Inside one ward, almost every inch of the blood-splattered floor was occupied by injured people, including young children, as medics rushed from patient to patient while loved ones cried.
Two young girls were being treated, still covered in dust from the collapse of the house that had buried their family.
“My parents are under the rubble,” sobbed a child. “I want my mother, I want my mother, I want my family.”
As the international community continues to worry about the fate of Gaza, the United States, Israel’s closest ally, reiterated Tuesday that Israel must do more to allow the entry of fuel and other aid to Gaza and reduce harm to civilians. Despite the rising death toll, Israel is now showing some receptiveness to appeals.
“The level of aid provided is not enough,” US State Department spokesperson Matthew Miller said at a press briefing. “It needs to increase, and we have made this clear to the Israeli government.”
US President Joe Biden said on Tuesday that Hamas repeatedly raped women and mutilated their bodies during its attack on southern Israel, citing survivors and witnesses.
“It’s terrible,” he said at a political fundraiser in Boston.

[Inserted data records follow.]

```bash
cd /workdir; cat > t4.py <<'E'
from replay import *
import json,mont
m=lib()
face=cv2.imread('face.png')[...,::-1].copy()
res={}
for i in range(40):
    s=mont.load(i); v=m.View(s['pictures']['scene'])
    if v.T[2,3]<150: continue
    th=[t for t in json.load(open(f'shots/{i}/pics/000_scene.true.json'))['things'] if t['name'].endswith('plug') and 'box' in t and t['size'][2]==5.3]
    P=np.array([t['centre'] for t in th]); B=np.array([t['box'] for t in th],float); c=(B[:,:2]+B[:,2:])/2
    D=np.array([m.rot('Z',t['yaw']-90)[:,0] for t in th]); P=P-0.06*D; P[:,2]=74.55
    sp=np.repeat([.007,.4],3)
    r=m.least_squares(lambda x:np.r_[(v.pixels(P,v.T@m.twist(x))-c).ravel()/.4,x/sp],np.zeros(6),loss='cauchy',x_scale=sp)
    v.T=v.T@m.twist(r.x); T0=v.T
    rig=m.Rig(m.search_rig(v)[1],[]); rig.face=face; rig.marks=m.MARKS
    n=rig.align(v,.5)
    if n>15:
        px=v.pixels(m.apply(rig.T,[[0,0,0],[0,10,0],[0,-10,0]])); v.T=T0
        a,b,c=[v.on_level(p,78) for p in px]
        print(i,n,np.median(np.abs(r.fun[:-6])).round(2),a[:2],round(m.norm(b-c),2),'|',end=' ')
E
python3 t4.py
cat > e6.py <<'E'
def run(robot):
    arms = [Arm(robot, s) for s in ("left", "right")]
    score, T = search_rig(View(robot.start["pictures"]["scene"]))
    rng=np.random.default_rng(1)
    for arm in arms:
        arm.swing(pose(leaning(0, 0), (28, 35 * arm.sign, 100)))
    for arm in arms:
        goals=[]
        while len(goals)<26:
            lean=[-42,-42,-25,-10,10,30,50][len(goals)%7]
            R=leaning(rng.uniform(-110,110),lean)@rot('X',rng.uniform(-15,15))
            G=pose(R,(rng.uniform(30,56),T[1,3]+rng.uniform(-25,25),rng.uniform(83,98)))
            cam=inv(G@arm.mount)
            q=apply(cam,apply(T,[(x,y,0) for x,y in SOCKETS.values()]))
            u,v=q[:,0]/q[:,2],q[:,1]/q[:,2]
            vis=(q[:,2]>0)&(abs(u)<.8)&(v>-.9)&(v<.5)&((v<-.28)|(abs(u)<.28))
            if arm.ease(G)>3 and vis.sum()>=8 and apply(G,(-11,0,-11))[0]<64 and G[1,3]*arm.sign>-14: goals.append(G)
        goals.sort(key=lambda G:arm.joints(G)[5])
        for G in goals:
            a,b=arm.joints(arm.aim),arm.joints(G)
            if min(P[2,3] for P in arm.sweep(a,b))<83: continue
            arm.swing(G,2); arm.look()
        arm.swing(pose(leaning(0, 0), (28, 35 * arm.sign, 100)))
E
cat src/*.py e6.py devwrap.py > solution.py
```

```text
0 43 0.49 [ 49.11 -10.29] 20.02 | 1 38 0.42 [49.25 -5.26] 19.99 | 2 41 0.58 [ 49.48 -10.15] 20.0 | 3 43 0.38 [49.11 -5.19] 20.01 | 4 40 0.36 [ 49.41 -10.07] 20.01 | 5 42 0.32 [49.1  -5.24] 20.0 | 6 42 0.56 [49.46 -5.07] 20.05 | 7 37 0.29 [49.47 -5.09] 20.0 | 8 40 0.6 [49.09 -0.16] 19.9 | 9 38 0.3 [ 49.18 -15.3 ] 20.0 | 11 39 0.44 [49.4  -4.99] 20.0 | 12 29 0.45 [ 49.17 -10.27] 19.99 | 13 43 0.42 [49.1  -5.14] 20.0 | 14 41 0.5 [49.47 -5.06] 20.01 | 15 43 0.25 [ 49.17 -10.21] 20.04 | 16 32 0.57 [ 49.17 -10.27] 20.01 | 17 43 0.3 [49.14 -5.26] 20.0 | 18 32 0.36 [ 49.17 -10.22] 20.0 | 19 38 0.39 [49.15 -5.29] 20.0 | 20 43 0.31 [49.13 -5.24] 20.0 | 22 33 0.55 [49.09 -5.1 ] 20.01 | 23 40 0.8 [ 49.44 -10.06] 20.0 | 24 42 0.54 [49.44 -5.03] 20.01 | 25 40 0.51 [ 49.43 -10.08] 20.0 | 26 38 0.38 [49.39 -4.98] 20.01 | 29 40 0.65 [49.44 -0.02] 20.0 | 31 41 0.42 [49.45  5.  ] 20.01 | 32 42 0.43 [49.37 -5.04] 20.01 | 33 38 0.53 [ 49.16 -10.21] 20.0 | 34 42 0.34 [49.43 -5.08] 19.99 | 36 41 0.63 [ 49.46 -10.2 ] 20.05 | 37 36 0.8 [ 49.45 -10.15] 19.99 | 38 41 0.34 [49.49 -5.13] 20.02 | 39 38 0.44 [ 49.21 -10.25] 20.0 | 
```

In a statement on the Telegram channel, Hamas denounced Biden’s accusations as false and said it joined Israel’s efforts to cover up war crimes committed with US support.
Israeli Prime Minister Benjamin Netanyahu cited the allegations of rape and other abuses during a meeting with the families of the repatriated hostages, who some participants described as angry because of their frustration with the handling of the situation by the government.
“I heard stories that broke my heart… I heard and you also heard about sexual assaults and cases of brutal rape like never before,” Netanyahu told a conference Press.
Israel says a number of women and children remain in Hamas hands. During the pause in fighting, Hamas returned more than 100 hostages while 138 captives remain.
Biden blamed last week’s breakdown of the truce on Iran-backed Hamas, saying the militant group’s “refusal to release the remaining young women is what broke this agreement.”
Israel and Hamas accuse each other of destroying the negotiations.
Hamas official Osama Hamdan said there would be no more hostages released until Israeli aggression ceases.
Separately, the United States imposed visa bans on those involved in violence in the Israeli-occupied West Bank after calling on Israel to do more to prevent attacks by Jewish settlers against Palestinians. Two Palestinian teenagers were killed by Israeli troops in Tubas in the West Bank, the official Palestinian news agency WAFA reported on Wednesday.
Israeli Defense Minister Yoav Gallant on Tuesday condemned settler violence against Palestinians in the West Bank.